Les recherches sur les stratégies agressives considèrent qu’elles ont un impact positif sur les performances (Ferrier, 2001; Ferrier et al., 1999; Ferrier et al., 2002; Offstein et Gnyawali, 2005; Young et al., 1996). Toutefois, ces stratégies ne font bénéficier à l’entreprise que des avantages de l’agressivité. Les recherches sur les stratégies coopératives considèrent qu’elles ont un impact positif sur la performance (Gnyawali et Madhavan, 2001; Baum et Dutton, 1996; Granovetter, 1985; Nohria, 1992). Toutefois, ces stratégies ne font bénéficier à l’entreprise que des avantages de la coopération. Les stratégies coopétitives combinent les stratégies agressives et les stratégies coopératives. A priori, elles devraient donc permettre à l’entreprise de bénéficier simultanément des avantages de ces deux stratégies. Globalement, les entreprises qui suivent des stratégies coopétitives devraient donc avoir de meilleures performances que les entreprises qui suivent uniquement des stratégies agressives ou des entreprises qui suivent uniquement des stratégies coopératives ou encore que des entreprises qui ne suivent ni des stratégies agressives, ni des stratégies coopératives. Nous poserons donc les hypothèses suivantes.

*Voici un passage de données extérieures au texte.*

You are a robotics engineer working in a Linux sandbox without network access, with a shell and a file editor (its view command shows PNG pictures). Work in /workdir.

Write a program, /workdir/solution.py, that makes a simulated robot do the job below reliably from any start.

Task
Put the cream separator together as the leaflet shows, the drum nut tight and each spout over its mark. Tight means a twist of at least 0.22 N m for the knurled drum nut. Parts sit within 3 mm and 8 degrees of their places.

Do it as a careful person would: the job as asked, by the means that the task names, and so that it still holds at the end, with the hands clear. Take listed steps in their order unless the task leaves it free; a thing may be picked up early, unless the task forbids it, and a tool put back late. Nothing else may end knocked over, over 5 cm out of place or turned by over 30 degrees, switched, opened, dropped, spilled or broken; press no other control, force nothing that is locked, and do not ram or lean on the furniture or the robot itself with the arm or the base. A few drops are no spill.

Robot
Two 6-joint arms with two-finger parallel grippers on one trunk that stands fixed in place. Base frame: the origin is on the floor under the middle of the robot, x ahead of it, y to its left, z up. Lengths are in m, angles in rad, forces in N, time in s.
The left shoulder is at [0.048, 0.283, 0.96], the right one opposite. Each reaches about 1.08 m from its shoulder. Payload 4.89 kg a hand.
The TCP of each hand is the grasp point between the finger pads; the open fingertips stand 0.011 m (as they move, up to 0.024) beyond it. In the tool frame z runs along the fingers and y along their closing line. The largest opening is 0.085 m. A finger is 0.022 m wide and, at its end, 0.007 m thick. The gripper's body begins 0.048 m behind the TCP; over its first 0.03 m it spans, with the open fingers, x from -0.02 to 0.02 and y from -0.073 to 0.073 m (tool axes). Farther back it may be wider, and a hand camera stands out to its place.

Hypothèse 2 : Les entreprises qui suivent des stratégies coopétitives ont de meilleures performances de marché que les entreprises qui suivent des stratégies agressives

Hypothèse 3 : Les entreprises qui suivent des stratégies coopétitives ont de meilleures performances de marché que les entreprises qui suivent des stratégies coopératives.

Hypothèse 4 : Les entreprises qui suivent des stratégies coopétitives ont de meilleures performances de marché que les entreprises qui suivent des stratégies de coexistence.

Méthode

Les opérateurs de téléphonie mobile

L’opérateur mobile est l’entreprise qui met à disposition des services de communication à distance. C’est une entreprise qui commercialise des services en utilisant les infrastructures de télécommunications. Elle peut être une entreprise indépendante, ou une filiale d’un constructeur ou encore une entreprise publique. Il existe plusieurs types d’opérateurs mobiles. Une classification simple oppose les opérateurs traditionnels, qui disposent de leurs propres réseaux de télécommunication, aux opérateurs virtuels, qui passent par les réseaux des opérateurs traditionnels. L’activité des opérateurs virtuels est difficile à identifier. L’étude porte donc uniquement sur les opérateurs traditionnels.

La compétition dans l’industrie des opérateurs mobiles est à la fois localisée et globalisée. Avant 2000, les marchés nationaux des télécommunications étaient fermés à la concurrence et les opérateurs nationaux étaient directement contrôlés par les états. Toutefois, la dérégulation du début des années 2000 s’est traduite par l’entrée de nouveaux opérateurs sur les marchés nationaux. Ces nouveaux opérateurs sont soit des créations ex-nihilo, soit des concurrents étrangers désireux de s’étendre hors de leurs propres marchés nationaux. Ces concurrents étrangers entrent dans les marchés nationaux le plus souvent en s’alliant avec des opérateurs nationaux.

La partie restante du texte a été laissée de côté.